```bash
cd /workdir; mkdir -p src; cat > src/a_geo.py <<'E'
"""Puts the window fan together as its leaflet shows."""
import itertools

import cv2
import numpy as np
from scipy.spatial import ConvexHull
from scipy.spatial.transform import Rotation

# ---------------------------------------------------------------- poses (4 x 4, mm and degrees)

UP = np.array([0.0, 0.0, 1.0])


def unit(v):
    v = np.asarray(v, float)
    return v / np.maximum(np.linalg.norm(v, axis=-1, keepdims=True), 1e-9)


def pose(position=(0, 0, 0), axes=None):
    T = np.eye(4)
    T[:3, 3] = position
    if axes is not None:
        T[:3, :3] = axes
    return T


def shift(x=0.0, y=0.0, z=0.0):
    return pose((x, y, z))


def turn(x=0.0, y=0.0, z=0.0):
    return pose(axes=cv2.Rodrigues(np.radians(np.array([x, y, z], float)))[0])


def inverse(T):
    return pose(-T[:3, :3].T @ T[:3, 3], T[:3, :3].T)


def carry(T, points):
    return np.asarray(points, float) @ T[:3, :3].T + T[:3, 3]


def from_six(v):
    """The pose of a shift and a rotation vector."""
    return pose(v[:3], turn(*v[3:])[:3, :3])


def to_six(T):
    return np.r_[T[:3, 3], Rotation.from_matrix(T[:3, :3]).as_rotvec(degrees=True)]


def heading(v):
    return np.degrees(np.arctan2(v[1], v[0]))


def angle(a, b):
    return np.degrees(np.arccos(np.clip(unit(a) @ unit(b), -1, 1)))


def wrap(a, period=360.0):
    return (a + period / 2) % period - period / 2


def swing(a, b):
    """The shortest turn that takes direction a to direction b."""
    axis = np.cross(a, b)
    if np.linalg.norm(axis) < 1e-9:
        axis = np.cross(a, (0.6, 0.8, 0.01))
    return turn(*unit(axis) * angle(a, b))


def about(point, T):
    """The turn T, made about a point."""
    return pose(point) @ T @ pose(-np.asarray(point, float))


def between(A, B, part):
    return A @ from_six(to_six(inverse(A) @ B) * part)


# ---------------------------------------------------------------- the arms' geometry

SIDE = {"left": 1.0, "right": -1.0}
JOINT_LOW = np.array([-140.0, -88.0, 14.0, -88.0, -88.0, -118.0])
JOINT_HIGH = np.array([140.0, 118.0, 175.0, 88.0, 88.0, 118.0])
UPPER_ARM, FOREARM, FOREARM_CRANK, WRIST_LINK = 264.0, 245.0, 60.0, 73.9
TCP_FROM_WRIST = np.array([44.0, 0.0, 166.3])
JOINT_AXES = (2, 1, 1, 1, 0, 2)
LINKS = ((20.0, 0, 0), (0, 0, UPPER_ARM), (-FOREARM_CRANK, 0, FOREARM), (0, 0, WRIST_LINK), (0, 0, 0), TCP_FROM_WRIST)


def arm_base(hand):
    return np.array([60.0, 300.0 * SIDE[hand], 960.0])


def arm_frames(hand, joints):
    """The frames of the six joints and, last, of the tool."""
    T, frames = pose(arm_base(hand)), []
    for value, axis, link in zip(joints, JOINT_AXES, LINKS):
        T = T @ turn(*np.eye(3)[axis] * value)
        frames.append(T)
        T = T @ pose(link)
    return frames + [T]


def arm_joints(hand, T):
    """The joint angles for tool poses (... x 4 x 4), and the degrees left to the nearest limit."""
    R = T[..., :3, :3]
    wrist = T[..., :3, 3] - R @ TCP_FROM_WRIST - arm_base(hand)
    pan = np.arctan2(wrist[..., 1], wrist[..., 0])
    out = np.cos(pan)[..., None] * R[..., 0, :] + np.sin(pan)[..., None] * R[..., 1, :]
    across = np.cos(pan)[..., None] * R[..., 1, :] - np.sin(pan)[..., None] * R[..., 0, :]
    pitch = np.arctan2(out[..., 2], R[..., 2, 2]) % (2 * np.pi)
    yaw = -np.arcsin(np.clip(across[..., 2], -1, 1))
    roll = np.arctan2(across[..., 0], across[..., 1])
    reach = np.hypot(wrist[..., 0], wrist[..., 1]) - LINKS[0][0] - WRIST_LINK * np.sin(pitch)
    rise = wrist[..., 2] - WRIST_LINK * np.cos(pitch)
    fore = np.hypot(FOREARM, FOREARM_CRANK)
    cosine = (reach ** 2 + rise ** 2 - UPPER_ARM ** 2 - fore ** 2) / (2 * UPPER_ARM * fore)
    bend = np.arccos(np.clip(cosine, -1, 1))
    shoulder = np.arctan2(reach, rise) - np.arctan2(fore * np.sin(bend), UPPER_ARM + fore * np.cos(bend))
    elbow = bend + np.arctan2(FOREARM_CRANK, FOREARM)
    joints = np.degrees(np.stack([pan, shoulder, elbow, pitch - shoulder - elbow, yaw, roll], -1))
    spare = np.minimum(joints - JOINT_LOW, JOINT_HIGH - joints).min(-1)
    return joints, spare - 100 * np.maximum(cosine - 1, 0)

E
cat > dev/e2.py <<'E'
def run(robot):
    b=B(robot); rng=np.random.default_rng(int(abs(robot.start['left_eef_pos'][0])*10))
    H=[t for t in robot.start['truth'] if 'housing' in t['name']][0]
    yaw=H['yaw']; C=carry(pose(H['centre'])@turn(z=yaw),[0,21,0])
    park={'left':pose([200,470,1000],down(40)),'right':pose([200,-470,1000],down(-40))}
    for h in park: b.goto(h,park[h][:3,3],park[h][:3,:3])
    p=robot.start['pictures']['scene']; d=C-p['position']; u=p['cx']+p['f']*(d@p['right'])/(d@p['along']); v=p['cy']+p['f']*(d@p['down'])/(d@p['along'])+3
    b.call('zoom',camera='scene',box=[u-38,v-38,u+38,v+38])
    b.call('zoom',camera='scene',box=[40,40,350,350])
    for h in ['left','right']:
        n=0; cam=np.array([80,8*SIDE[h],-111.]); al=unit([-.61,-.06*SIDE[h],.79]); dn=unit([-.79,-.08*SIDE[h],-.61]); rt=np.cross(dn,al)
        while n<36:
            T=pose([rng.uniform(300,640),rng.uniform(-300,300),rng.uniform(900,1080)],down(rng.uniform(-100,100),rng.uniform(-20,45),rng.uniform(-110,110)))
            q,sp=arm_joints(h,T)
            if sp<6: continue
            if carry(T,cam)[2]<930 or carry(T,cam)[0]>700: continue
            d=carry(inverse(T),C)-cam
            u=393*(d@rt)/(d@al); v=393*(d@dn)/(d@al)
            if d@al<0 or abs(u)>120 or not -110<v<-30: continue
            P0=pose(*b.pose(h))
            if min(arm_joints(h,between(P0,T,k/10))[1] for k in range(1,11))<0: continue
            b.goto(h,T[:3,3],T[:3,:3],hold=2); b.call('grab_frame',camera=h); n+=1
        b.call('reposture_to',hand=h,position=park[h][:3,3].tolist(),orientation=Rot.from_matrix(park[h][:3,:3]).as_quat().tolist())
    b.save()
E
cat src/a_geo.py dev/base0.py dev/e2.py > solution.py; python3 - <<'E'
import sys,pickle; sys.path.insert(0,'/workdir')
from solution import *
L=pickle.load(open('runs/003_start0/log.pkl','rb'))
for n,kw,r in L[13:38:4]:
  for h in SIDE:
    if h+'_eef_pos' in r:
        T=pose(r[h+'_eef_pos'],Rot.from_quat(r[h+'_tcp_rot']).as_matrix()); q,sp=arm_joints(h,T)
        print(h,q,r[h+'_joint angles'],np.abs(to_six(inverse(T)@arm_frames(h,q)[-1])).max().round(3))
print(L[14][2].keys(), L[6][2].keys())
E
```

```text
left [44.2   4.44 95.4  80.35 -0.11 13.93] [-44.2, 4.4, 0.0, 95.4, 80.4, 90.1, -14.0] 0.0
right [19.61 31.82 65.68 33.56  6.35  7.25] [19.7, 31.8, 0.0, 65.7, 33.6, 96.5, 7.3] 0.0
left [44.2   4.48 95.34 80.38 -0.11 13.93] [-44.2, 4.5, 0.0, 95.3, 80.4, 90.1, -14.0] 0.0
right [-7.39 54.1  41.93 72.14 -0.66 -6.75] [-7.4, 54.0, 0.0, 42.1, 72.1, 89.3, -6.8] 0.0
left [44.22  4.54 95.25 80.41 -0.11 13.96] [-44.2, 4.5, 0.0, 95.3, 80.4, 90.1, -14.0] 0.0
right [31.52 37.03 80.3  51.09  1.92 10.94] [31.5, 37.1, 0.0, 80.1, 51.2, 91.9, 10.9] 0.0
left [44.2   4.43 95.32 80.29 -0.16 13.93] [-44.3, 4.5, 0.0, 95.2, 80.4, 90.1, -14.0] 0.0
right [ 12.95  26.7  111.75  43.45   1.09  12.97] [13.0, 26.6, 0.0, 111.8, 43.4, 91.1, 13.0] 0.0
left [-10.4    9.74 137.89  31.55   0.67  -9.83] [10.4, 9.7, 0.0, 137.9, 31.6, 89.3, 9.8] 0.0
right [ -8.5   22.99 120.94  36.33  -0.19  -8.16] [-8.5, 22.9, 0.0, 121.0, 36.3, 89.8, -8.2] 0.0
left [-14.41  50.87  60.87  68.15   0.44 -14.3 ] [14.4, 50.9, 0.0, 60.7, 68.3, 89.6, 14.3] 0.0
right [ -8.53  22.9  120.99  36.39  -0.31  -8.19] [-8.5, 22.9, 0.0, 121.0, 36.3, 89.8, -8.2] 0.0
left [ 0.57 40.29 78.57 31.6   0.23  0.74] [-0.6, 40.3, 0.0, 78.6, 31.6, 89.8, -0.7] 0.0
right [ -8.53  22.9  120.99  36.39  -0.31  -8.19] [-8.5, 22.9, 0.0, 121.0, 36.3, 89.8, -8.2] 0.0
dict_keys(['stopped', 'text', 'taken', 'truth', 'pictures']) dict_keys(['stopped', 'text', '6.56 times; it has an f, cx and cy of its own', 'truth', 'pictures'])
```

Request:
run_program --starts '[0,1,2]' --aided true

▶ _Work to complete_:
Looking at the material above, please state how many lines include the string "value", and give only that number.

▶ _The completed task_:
2